Congress could stop Milley's nuclear weapons quandary from happening again
Article II should not be a blank check for the president
Congress is currently revisiting the authorizations for use of military force (AUMFs) it enacted in 2001 and 2002, which presidents from George W. Bush to Donald Trump used to claim congressional support for military actions in Afghanistan, Iraq, Libya, Somalia, Syria and Yemen. Such expansive use of the AUMFs is far removed from Congress's original aim: to neutralize the terrorist organizations and governments responsible for the Sept. 11 attacks and counter the perceived threat posed by Iraq (2002). Repealing the AUMFs is a laudable effort and one that should be encouraged; for too long, Congress has ceded to the president significant national security decision-making authority involving the use of the military force without providing a meaningful check on that authority.
Still, repealing these authorizations alone is unlikely to provide a meaningful congressional check, because President Biden and his successors may assert authority to pursue military actions without congressional authorization under Article II of the Constitution. Members of Congress are right to worry, for example, that Biden could retaliate against Iran-backed militias and claim the legal authority to do so under Article II.
To be sure, Article II has been understood to give the chief executive the authority to defend the nation. Since the Prize Cases, decided in 1863, the Supreme Court has held that the president has the implicit power to engage in self-defense without prior congressional authorization. The case concerned President Abraham Lincoln's blockades of ports to prevent the Confederacy from gaining access to supplies and war material, and the court essentially said that the president, in either the circumstance of a foreign invasion or civil war, need not wait for Congress before acting.
Of course, the president should have the power to act in self-defense, and the courts should defer to the president's determination that such action is warranted. The problem is that no court can anticipate all of the circumstances that could implicate the defense of the nation - such as when the president argues that attacks against United States proxies or other national interests are covered by Article II's implicit self-defense authority.
In recent cases challenging Bush's authority to take certain actions in response to Sept. 11, the Supreme Court carefully avoided weighing in on whether those actions were justified under the Constitution. It is likely that the courts will continue to avoid deciding the vexing and largely political questions involving the limits of the president's Article II authority.
This brings the matter back to Congress. Unlike the courts, the legislative branch is not without significant constitutional power when it comes to national security decision-making involving the use of military force. In addition to the authority to declare war and to authorize military actions, the Constitution assigns Congress the responsibility to raise and support the armed forces. Nothing in the Constitution prevents Congress from imposing some reasonable limits on the president's self-defense authority so that this and future presidents cannot take broad military actions simply by claiming self-defense under Article II.
In the famous Steel Seizure case, one justice suggested a way in which Congress might be able to articulate a workable check on expansive claims of presidential authority. That case involved the seizure of domestic steel mills on President Harry S. Truman's order, ostensibly to prevent any interruption in steel production due to labor strife from undermining the U.S. effort in Korea. A majority of the Supreme Court concluded that the president had no authority under the Constitution to issue such an order.

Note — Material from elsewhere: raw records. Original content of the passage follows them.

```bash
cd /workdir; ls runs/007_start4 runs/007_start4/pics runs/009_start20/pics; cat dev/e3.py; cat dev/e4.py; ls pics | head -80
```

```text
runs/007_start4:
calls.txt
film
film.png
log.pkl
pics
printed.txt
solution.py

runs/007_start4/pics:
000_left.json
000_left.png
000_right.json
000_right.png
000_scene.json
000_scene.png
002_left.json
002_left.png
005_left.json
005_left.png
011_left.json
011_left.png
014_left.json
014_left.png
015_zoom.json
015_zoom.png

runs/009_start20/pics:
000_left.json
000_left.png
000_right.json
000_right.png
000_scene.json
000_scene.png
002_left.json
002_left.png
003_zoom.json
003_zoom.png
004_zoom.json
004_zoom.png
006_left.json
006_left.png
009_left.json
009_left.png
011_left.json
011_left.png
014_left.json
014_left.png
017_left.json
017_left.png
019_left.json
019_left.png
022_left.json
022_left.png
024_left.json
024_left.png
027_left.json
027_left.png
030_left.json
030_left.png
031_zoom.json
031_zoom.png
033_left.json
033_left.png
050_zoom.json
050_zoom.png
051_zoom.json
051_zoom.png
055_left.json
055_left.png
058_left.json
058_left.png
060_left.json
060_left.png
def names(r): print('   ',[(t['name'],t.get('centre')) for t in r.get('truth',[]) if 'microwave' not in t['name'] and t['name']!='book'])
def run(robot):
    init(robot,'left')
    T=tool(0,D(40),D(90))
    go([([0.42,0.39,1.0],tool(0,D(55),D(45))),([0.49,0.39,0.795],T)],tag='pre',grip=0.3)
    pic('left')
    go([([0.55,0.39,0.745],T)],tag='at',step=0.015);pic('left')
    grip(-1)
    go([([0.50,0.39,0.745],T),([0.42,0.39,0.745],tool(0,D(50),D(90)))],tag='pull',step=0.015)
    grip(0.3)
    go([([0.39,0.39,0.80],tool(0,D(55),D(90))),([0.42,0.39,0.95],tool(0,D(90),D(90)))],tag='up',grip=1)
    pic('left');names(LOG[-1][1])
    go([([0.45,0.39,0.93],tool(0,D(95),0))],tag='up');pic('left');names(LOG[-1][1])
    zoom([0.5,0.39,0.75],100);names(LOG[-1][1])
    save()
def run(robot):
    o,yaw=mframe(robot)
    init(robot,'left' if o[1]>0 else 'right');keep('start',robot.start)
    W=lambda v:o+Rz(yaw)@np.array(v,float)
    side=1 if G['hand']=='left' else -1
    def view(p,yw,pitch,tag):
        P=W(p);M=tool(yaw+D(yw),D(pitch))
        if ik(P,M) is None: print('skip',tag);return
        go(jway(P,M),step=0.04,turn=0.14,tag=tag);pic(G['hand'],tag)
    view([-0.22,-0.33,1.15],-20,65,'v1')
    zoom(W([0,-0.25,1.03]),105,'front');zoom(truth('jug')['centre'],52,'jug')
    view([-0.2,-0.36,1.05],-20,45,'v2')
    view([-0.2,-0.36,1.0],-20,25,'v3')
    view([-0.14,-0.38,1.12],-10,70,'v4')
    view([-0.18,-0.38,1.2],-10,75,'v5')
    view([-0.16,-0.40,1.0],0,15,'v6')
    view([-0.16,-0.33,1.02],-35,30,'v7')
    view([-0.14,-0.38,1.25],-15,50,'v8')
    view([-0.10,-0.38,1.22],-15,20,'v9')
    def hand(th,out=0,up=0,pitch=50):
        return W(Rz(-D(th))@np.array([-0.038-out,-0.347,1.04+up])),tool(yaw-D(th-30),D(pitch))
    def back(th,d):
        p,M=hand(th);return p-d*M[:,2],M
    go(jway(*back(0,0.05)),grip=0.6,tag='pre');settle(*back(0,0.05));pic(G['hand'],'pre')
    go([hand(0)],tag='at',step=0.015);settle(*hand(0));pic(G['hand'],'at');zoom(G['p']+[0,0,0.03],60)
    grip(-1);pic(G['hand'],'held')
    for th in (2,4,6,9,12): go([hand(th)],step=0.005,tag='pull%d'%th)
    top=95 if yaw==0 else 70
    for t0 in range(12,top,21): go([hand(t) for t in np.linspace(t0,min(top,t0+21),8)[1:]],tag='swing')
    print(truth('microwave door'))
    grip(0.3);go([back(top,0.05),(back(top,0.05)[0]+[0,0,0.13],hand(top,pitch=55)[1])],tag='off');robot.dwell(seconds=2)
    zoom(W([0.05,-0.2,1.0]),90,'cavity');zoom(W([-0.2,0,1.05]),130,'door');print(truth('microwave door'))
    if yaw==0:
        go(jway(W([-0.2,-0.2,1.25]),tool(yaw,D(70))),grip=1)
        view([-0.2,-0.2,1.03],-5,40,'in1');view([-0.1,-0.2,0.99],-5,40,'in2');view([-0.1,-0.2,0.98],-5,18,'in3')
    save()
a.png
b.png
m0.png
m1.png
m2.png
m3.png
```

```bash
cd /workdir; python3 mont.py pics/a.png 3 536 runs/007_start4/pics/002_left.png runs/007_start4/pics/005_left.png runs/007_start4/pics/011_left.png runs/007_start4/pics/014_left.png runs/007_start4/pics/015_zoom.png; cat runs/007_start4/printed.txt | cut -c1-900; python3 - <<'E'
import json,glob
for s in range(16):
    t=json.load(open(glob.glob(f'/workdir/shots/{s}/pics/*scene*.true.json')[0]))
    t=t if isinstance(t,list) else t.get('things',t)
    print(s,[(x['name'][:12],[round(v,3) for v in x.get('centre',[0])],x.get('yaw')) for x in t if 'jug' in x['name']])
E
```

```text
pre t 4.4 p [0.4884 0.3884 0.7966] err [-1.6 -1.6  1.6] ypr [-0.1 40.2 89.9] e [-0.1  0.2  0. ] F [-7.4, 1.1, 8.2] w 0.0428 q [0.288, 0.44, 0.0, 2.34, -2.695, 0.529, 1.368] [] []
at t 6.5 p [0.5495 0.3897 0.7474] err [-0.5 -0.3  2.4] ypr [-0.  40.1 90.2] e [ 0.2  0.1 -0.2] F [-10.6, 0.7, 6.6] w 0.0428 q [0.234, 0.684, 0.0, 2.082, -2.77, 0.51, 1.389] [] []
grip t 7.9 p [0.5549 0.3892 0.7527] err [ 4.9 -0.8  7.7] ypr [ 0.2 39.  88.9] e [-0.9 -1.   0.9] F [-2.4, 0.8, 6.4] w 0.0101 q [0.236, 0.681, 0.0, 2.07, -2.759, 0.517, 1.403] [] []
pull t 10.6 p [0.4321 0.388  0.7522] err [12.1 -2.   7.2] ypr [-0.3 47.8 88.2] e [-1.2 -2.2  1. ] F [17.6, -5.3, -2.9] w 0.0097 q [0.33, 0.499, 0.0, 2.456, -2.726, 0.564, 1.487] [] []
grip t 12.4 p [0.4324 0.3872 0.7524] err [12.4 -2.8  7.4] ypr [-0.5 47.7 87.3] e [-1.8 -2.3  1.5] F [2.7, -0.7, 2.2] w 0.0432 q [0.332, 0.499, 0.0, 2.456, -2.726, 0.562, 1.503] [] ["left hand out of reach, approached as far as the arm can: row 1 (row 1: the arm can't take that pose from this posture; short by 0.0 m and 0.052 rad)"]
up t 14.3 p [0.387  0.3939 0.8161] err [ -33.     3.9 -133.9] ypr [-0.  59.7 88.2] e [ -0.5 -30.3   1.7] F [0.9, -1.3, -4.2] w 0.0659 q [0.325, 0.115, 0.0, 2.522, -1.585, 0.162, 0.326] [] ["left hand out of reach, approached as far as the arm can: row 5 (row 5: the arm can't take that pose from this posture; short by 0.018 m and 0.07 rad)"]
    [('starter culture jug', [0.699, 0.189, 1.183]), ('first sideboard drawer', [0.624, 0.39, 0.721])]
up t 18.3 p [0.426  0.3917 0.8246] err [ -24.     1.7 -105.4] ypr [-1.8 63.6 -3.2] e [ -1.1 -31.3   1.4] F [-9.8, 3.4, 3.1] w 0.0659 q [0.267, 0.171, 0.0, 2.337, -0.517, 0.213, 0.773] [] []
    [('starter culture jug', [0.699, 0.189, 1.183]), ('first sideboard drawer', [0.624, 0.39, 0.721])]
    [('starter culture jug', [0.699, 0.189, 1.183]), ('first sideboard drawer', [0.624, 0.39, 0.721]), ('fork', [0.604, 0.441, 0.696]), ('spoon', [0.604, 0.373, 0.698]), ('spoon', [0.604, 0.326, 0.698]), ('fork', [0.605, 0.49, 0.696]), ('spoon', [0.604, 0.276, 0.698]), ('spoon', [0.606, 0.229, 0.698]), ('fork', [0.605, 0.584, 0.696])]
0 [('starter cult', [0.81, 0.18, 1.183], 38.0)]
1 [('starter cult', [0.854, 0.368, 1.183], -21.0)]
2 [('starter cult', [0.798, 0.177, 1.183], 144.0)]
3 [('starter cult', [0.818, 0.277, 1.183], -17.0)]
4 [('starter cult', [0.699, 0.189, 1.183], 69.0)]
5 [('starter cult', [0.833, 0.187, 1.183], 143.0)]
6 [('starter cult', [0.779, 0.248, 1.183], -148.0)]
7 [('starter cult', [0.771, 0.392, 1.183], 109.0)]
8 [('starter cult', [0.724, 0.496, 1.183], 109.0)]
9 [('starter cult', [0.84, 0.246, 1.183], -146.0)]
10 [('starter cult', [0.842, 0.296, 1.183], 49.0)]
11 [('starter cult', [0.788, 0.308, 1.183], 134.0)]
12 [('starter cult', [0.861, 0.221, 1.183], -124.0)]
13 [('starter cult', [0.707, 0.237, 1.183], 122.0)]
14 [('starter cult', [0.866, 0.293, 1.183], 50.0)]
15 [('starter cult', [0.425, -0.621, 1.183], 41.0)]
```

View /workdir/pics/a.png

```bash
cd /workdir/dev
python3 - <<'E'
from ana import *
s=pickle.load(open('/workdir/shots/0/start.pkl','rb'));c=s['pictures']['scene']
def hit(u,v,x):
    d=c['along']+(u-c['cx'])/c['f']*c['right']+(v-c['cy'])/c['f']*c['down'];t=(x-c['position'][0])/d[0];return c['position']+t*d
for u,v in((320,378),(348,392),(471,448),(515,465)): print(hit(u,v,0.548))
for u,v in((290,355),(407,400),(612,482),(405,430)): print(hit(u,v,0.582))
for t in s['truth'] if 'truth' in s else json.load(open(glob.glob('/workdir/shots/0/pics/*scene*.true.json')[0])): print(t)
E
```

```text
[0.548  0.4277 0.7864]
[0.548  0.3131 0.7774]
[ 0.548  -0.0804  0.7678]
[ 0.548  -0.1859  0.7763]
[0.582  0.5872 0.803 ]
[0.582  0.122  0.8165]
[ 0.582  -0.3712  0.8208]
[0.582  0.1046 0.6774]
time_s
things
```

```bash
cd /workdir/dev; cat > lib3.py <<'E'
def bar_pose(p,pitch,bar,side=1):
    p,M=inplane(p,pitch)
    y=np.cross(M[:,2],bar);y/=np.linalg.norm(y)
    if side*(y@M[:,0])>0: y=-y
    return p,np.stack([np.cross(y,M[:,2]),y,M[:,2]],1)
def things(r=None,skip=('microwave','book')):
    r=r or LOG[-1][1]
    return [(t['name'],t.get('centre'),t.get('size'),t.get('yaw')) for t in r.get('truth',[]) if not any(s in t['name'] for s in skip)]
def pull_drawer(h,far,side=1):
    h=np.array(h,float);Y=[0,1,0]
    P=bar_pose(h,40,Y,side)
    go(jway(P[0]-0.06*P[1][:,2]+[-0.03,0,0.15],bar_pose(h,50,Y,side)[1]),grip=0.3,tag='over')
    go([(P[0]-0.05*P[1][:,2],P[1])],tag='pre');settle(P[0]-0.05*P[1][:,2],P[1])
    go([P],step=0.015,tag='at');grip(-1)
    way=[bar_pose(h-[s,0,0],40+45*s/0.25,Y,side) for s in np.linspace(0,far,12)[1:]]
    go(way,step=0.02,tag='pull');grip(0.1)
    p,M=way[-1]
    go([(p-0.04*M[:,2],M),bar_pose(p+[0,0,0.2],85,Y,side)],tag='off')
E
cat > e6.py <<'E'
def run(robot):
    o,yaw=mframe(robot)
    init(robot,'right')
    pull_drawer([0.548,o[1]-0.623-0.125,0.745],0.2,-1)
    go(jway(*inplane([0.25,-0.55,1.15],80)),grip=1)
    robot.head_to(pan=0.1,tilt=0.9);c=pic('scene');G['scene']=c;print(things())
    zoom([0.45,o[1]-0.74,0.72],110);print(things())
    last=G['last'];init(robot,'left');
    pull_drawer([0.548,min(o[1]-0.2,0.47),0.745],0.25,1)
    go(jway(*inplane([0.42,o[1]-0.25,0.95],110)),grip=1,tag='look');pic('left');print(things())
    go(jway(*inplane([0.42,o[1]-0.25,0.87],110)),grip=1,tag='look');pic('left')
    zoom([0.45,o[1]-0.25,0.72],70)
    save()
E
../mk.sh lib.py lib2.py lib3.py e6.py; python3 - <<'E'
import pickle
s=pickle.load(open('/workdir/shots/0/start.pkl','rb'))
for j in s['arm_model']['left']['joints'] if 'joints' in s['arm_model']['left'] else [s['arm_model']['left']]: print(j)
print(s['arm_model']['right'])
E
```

Concurring in the result, Justice Tom Clark noted that, while the "limits of presidential power are obscure," when "Congress has laid down specific procedures to deal with the type of crisis confronting the President, he must follow those procedures in meeting the crisis." Further, Clark concluded that, whether the president can act in the absence of congressional action depends "upon the gravity of the situation confronting the nation."
Beyond merely repealing the 2001 and 2002 AUMFs, Congress should pass legislation that draws a line distinguishing between, on the one hand, threats to the nation from invasions and insurrections; and, on the other, threats that may harm American interests but that are found far from our shores. There will be a gray zone in the middle, but at least in the face of such congressional action, the president could not simply regard the self-defense authority under Article II as a blank check for virtually any military action.
Lawrence Friedman is a professor of privacy and constitutional law at New England Law in Boston. Victor Hansen is a professor of criminal justice and national security law at New England Law in Boston. They are the authors of "The Case for Congress: Separation of Powers and the War on Terror."